Accurate prostate MR image segmentation is a necessary preprocessing stage for computer-assisted diagnostic algorithms. Convolutional neural network, as a research focus in recent years, has been proven to be powerful in computer vision field. Recently, the most effective prostate MRI segmentation technology mainly relies on full convolutional network which has been widely used in semantic segmentation task. However, it's independent and identically distributed assumption neglect the structural regularity present in MR images and miss information between pixels. In this paper, we propose an MRI-conditional generative adversarial networks for prostate segmentation. Our adversarial training make it context aware and the use of adversarial loss functions learn high-level structural information. The network consist of a generator and a discriminator. The generator consists of a contraction channel and an expansion channel like U-Net. The method we proposed uses a multi-scale discriminator which consist of two discriminators with the same structure but different input sizes. The objective function has two parts: one is the adversarial loss, the other is feature matching loss which stabilizes the training and get better convergence. The experiment show that our network can accurately segment the prostate MRI and outperforms most existing methods.

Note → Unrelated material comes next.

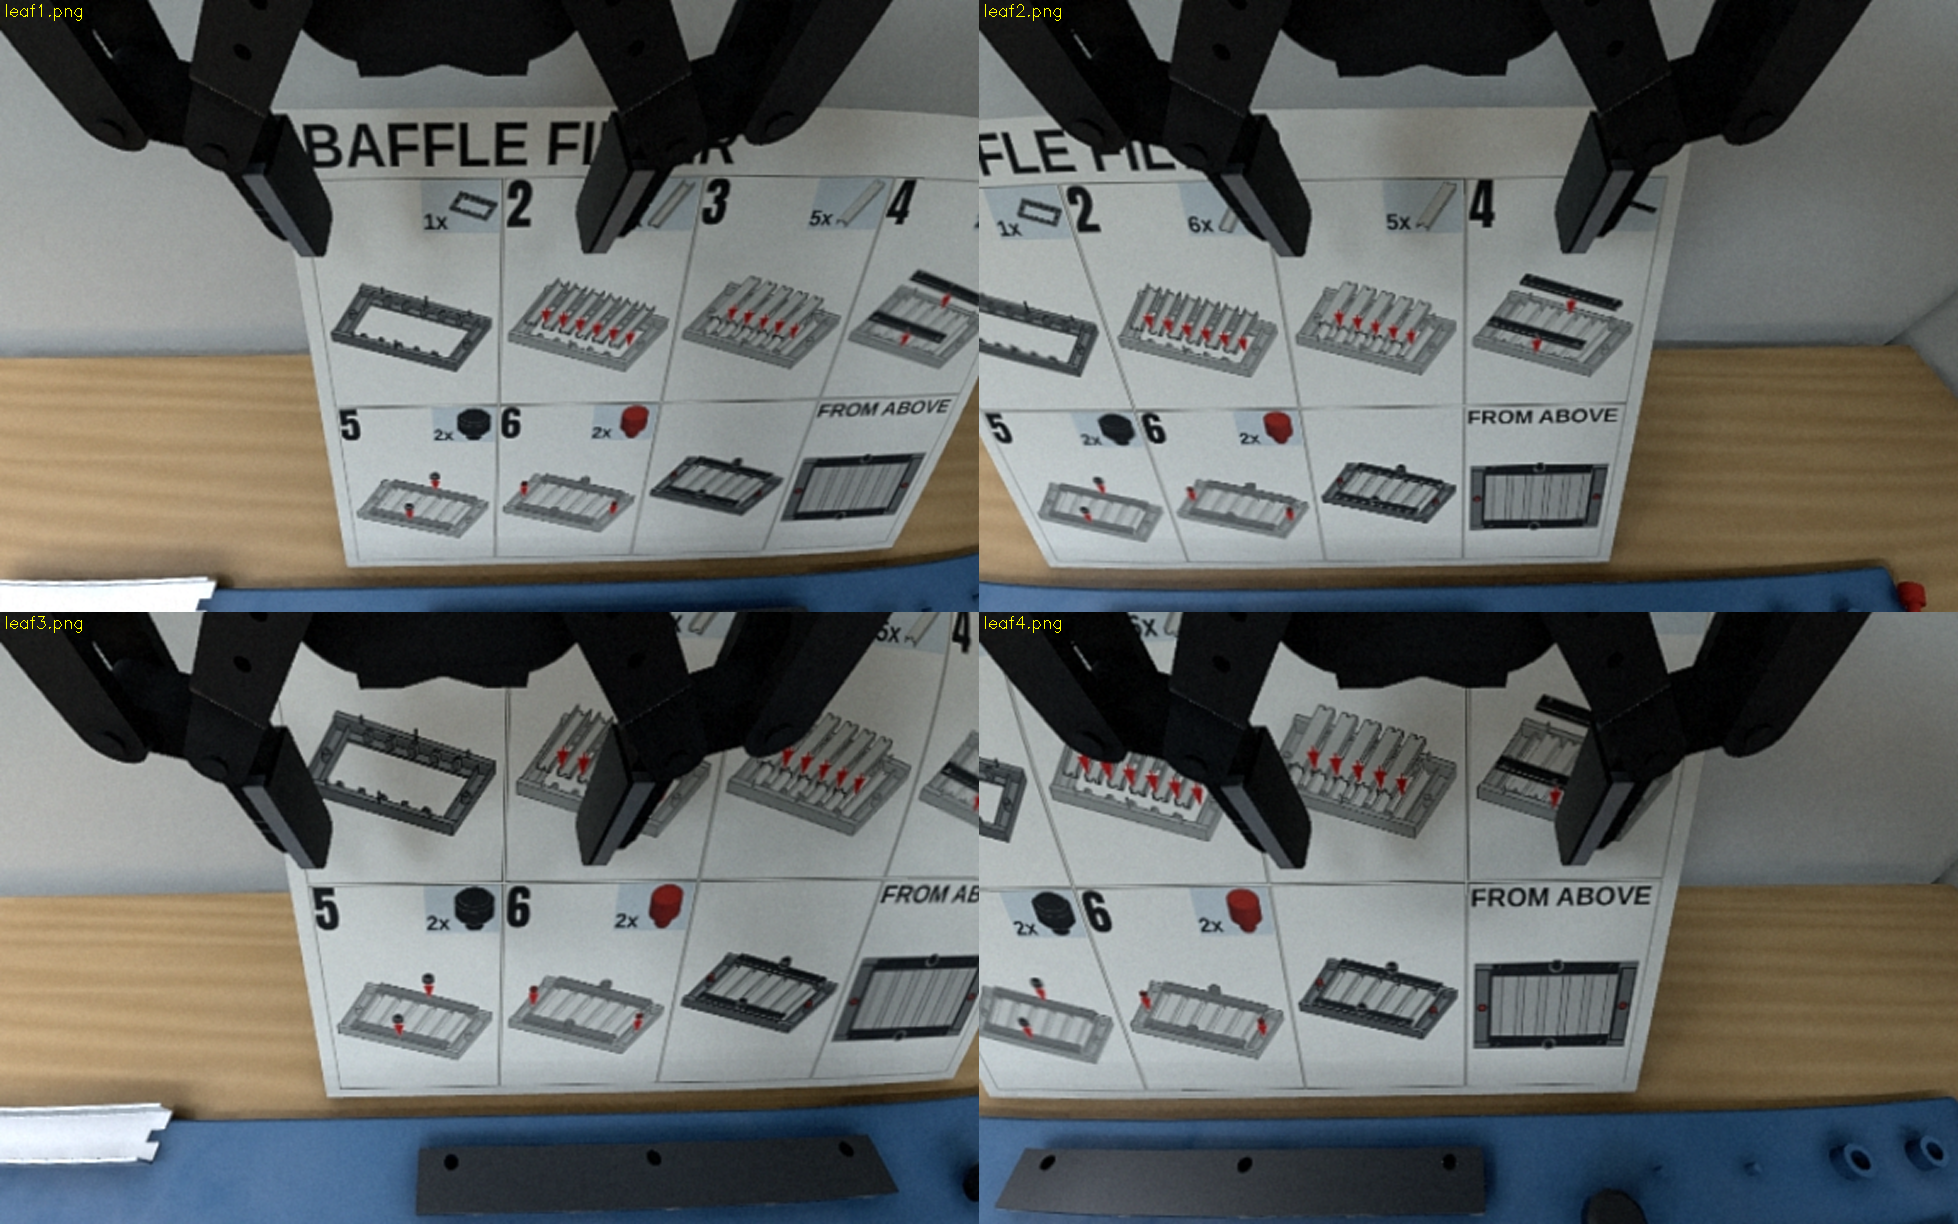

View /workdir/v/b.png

机译:准确的前列腺MR图像分割是计算机辅助诊断算法的必要预处理阶段。卷积神经网络,作为近年来的研究重点,已被证明在计算机视觉领域有力。最近,最有效的前列腺MRI分割技术主要依赖于已广泛用于语义分割任务的完整卷积网络。然而,它是独立的,并且相同的分布式假设忽略了MR图像中存在的结构规律和像素之间的错误信息。在本文中,我们向前列腺细分提出了MRI条件生成的对抗网络。我们的对抗培训使其上下文意识到并使用对抗性损失函数学习高级结构信息。该网络由发电机和鉴别器组成。发电机由收缩频道和U-Net等扩展通道组成。我们提出的方法使用多尺度鉴别器,该鉴别器由两个具有相同结构但不同输入尺寸的鉴别器组成。目标函数有两部分:一个是对抗性损失,另一个是具有稳定训练的特征匹配损失并获得更好的收敛性。实验表明,我们的网络可以准确地分割前列腺MRI并优于大多数现有方法。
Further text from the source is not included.